Il ressort de ce qui précède que l’article n° 7 de la convention n° 158 de l’OIT impose que les droits de la défense du salarié comportent deux exigences essentielles : d’une part, le salarié doit recevoir communication des griefs invoqués à son encontre, d’autre part, ces informations doivent nécessairement lui être délivrées dans un délai raisonnable afin de préparer utilement sa défense, en tout état de cause, avant la tenue de l’entretien préalable.

A contrario, à défaut d’avoir pu avoir connaissance des griefs reprochés avant l’entretien préalable, le salarié n’a pas pu avoir la possibilité de se défendre utilement contre les reproches formulés qu’il découvre lors de l’entretien préalable.

Les salariés ne découvrent les griefs qui leur sont reprochés qu’au moment de l’entretien, et pendant le déroulement de celui-ci.

Ils ne peuvent pas se défendre équitablement.

La procédure de licenciement individuel comporte un entretien préalable qui constitue le seul moment où le salarié a la possibilité de s’expliquer sur les faits qui lui sont reprochés et se défendre.

Il est constant que le respect des droits de la défense implique que celle-ci puisse être préparée en connaissance de cause, dans la perspective de l’entretien préalable, c’est-à-dire en connaissant non seulement la sanction envisagée, mais surtout les reproches que l’employeur s’apprête à articuler à l’encontre de son salarié.

Il est tout aussi constant qu’il s’agit là d’une garantie de fond et d’un principe fondamental pour le respect des droits de la défense dont le non-respect entache le licenciement de nullité.

De plus, lorsque les griefs figurant dans la lettre de licenciement sont particulièrement technique, ils nécessites des réponses ou justifications techniques de la part du salarié qui ne sauraient être improvisés pendant l’entretien préalable.

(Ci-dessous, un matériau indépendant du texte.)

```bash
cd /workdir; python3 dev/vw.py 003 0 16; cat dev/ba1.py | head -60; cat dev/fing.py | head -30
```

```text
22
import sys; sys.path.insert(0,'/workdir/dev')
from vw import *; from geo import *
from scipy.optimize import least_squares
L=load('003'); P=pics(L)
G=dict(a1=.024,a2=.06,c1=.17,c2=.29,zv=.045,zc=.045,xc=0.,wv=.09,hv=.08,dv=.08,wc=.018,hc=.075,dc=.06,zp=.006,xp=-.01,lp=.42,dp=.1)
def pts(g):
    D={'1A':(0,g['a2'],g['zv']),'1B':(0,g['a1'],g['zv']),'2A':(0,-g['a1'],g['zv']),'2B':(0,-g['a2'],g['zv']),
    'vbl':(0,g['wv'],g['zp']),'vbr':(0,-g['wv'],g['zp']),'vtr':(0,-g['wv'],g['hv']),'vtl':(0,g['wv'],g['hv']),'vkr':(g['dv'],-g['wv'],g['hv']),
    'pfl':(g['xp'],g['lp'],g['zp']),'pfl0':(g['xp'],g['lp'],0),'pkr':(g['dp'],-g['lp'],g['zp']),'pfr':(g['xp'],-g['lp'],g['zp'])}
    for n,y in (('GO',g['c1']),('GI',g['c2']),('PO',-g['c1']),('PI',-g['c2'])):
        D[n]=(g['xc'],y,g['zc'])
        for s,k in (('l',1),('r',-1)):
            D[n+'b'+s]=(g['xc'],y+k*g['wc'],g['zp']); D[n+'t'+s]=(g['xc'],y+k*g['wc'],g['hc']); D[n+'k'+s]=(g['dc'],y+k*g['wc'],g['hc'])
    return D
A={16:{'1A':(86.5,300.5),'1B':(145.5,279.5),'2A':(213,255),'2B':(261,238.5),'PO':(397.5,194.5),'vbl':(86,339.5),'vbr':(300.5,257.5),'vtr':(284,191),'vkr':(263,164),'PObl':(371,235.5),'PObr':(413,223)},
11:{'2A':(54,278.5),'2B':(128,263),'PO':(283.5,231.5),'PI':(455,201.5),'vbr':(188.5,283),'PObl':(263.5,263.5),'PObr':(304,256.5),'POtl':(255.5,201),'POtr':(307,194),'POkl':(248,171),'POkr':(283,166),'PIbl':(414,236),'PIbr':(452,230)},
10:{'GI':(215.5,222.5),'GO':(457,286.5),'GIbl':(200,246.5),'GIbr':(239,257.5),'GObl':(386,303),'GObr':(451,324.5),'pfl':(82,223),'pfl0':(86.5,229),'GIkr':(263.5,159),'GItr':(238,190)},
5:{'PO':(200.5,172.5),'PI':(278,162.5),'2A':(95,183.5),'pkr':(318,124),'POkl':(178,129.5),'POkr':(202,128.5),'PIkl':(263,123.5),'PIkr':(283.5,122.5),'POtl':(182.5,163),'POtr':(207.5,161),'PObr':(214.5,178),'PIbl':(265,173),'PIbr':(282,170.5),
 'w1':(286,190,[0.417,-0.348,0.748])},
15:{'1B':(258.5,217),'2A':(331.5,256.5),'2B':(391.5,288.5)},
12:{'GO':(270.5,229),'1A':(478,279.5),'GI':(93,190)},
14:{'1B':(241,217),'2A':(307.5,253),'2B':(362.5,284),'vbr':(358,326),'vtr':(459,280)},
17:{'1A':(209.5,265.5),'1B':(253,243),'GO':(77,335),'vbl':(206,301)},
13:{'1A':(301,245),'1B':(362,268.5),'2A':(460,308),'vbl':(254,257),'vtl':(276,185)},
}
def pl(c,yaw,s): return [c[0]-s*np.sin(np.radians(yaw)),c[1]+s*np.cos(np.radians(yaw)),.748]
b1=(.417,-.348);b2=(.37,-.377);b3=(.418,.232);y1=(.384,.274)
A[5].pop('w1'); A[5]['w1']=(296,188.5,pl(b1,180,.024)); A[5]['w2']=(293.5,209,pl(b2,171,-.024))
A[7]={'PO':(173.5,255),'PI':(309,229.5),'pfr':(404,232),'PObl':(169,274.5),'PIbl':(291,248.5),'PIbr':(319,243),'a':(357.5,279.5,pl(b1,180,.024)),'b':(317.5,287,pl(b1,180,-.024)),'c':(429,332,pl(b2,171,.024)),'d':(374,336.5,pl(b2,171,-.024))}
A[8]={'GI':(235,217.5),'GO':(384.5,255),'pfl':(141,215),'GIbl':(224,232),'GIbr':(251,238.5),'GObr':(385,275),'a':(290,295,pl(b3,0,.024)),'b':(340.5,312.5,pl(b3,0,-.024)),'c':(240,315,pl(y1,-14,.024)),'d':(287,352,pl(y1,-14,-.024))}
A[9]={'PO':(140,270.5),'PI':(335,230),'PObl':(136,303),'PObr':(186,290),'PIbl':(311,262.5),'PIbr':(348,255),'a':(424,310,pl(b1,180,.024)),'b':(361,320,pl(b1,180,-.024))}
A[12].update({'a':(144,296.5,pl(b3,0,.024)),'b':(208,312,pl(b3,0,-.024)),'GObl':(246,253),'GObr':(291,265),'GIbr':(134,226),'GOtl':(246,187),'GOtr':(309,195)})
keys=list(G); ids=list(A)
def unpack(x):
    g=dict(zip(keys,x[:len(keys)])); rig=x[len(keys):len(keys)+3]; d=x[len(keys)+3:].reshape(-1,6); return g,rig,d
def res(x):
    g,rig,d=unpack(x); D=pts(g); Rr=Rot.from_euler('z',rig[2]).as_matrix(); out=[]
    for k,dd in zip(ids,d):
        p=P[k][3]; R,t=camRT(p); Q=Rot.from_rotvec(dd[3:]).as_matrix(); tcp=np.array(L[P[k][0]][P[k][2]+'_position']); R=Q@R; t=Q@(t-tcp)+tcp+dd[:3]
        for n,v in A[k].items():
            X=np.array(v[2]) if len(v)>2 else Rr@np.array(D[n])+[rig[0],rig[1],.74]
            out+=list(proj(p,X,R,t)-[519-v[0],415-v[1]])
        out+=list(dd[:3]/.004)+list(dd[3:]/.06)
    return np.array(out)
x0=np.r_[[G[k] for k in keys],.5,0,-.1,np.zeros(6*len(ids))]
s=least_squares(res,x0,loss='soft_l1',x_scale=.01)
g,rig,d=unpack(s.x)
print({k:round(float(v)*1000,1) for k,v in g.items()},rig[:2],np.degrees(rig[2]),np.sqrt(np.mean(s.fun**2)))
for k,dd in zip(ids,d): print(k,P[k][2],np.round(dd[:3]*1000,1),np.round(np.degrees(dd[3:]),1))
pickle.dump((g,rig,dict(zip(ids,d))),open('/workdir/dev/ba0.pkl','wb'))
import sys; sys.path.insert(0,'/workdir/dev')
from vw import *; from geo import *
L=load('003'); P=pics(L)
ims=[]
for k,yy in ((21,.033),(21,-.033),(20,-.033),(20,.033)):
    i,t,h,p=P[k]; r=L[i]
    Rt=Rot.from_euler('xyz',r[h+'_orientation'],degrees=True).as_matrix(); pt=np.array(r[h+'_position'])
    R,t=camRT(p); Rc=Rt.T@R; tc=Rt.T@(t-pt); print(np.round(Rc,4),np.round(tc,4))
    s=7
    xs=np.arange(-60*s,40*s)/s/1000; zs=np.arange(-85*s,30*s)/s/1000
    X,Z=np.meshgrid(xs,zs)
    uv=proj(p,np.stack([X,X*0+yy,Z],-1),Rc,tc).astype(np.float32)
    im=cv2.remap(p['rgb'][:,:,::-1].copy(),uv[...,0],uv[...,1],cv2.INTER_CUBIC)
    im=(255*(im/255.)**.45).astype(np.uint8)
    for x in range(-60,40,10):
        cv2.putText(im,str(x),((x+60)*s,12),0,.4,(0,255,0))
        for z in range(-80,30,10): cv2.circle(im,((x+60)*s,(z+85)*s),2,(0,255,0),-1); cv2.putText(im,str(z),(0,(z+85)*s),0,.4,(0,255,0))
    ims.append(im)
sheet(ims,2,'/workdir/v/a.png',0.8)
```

Conseil de Prud’hommes d’Evreux, 26 mai 2015 n° F 13/00379

Dans un arrêt du 07 mai 2014 la Cour d'appel de Paris (Pôle 6, Chambre 6) retient pour la première fois cette argumentation et indique que :

"La salariée rappelle que par lettre du 3 décembre 2007, elle avait demandé à l'employeur compte tenu de la voie disciplinaire qu'il avait manifestement choisi du fait de la mise à pied conservatoire, de préciser les faits qu'il envisageait de sanctionner, lettre restée sans réponse jusqu'à l'entretien préalable fixé le 10 décembre 2007, qui n'a pas davantage été reporté, pour permettre un échange sur ces questions. De ce fait et considérant qu'elle ne pouvait correctement préparer sa defense, dans de telle conditions Mme X a décide de ne pas participer à cet entretien préalable.

Elle rappelle que l'article 7 de la convention n°158 de l'OIT dispose "qu"un licenciment ne peut intervenir avant que le salarié n'ait la possibilité de se défendre contre les allégations formulées par son employeur". Cette convention, ratifiée par la France, est d'application directe.

Rappelant également les dispositions de l'article L1232-2 du code du travail qui prévoit que la lettre de convocation à un entretien préalable doit préciser "l'objet de la convocation", Mme X soutient que ceci doit s'étendre comme non seulement informer sur la sanction envisagée mais aussi sur les autres causes de l'entretien c'est à dire des raisons de cette sanction.

La cour considère en effet que l'entretien préalable consituant la seule étage de la préocédure pendant laquelle le salarié a, légalement, le droit de s'expliquer sur les faits qui lui sont reprochés, avaec l'aide d'un défenseur, le respect des droits de la défense implique effectivement, que celle-ci puisse être préparée, dans la perspective de l'entretien préalable en connaissance de cause, c'est à dire en connaissant, non seulement la sanction que l'employeur envisage de prendre, mais surtout les reproches que l'employeur s'apprête à articluler à l'encontre de son salarié.

S'agissant d'une garantie de fond, ce manquement dans le respect des dispositions de la convention 158 de l'OIT, mais aussi d'un principe fondamental pour le respect des droits de la défense, entache de nullité ledit licenciement.

Cette atteinte aux droits de la défense justifie l'allocation à la salariée de la somme de 1000 € qu'elle sollicite.